Like most mid-size cities in America, we are a car culture, producing cataracts of malls, storefronts, and shopping centers. The roar echoing through the heart of Knoxville is the concrete confluence of two of the busiest roads in America, Interstates 75 and 40. Except for a few large corporations, Knoxville’s culture of small businesses fosters a stable local economic environment. The mantra here of “neither boom nor bust” carries over into a conservative approach to money and most everything else–especially art, education, politics and religion. As may be expected on the border of the Deep South, church buildings-mostly Baptist-are everywhere.
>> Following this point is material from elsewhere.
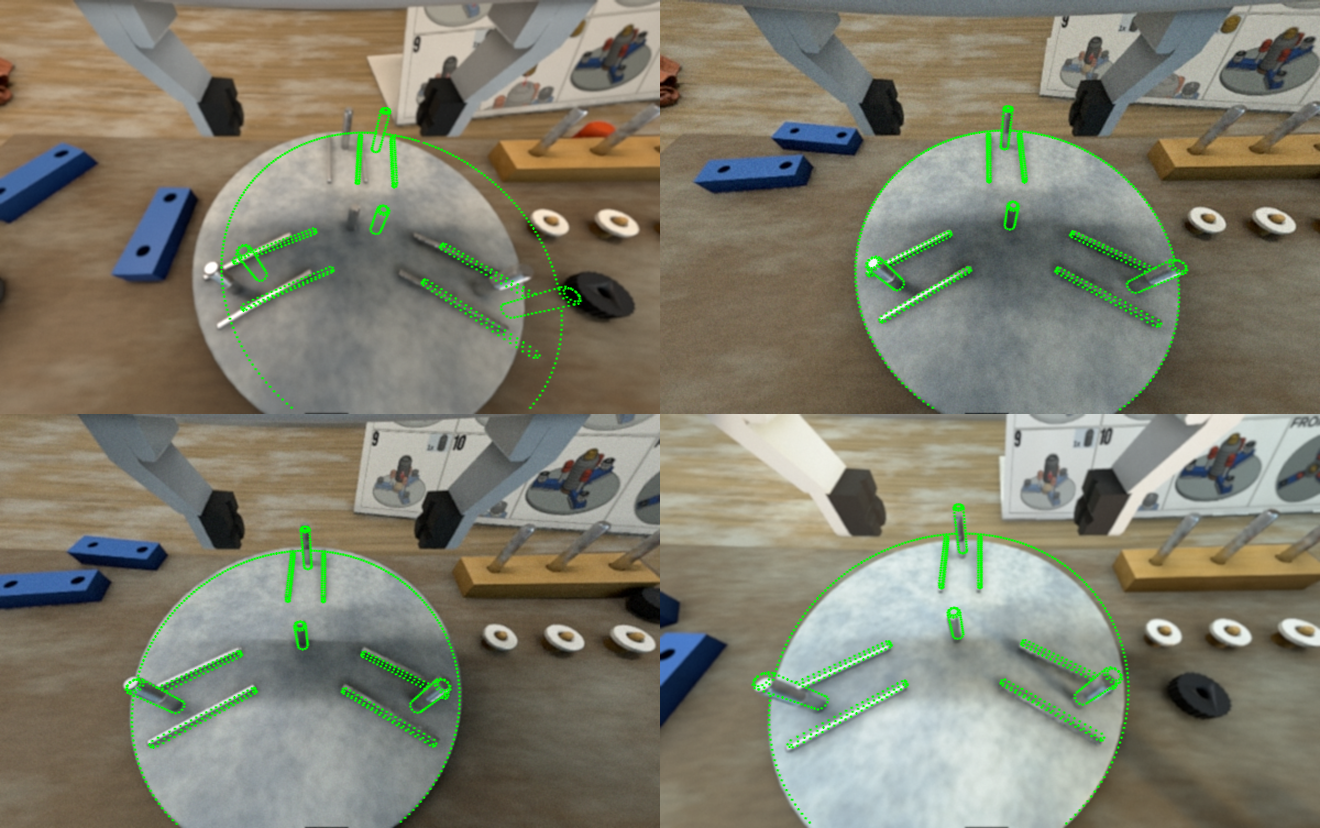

We are a hard-working and optimistic people principally concerned to provide for our families, but also predisposed to hospitality and compassion.

Knoxville culture plays itself out across city-county lines in clusters of socially, economically, and racially homogenous neighborhoods that extend north along Broadway, south on Chapman Highway, east along Magnolia Avenue, and west down Kingston Pike. With varying degrees of pride and prejudice we self-identify in terms of East, West, North, or South Knoxville. “The Strip” fixes people near the University. “Downtown” has recently re-emerged as a distinct place on Knoxville’s cultural map. These designations connote not only geographic locations but distinct cultural identities within the larger culture of Knoxville, bearing unique commercial, political, social, educational, and religious histories.

Tribalism may be too strong a word, but there might be something to the theory that our regional DNA includes the Scots-Irish penchant for in-fighting. Instead of cooperation, sometimes we encounter territorialism, suspicion and entrenchment. Our cross-cultural devotion to the Large Orange is the one tie that binds us all, through seasons of plenty and of loss.

Yet deep within the soul of our city-like every city-there is a longing for purposive unity, a coherent identity reflective of indigenous assets, a common commitment to a cause larger than our sectional self-interests and more meaningful than UT sports. In this vein, six years of progressive governance under a conscientious City Mayor as well as a sustained push for downtown renewal feels like a fresh, historic wind of civic achievement, corporate unity, and cultural advance. A new spirit of collaboration is at work here, and a genuine sense of excitement and unprecedented hopefulness are in the air.

Will this momentum give way to ingrained cultural habits of sectionalism and pride? Or will God’s people prophetically engage and renew the culture by building on biblical foundations of faith, hope, and love?


 

  1. “Knoxville” in this context includes the larger metro area inclusive of Halls, Farragut, Seymour, and Strawberry Plains.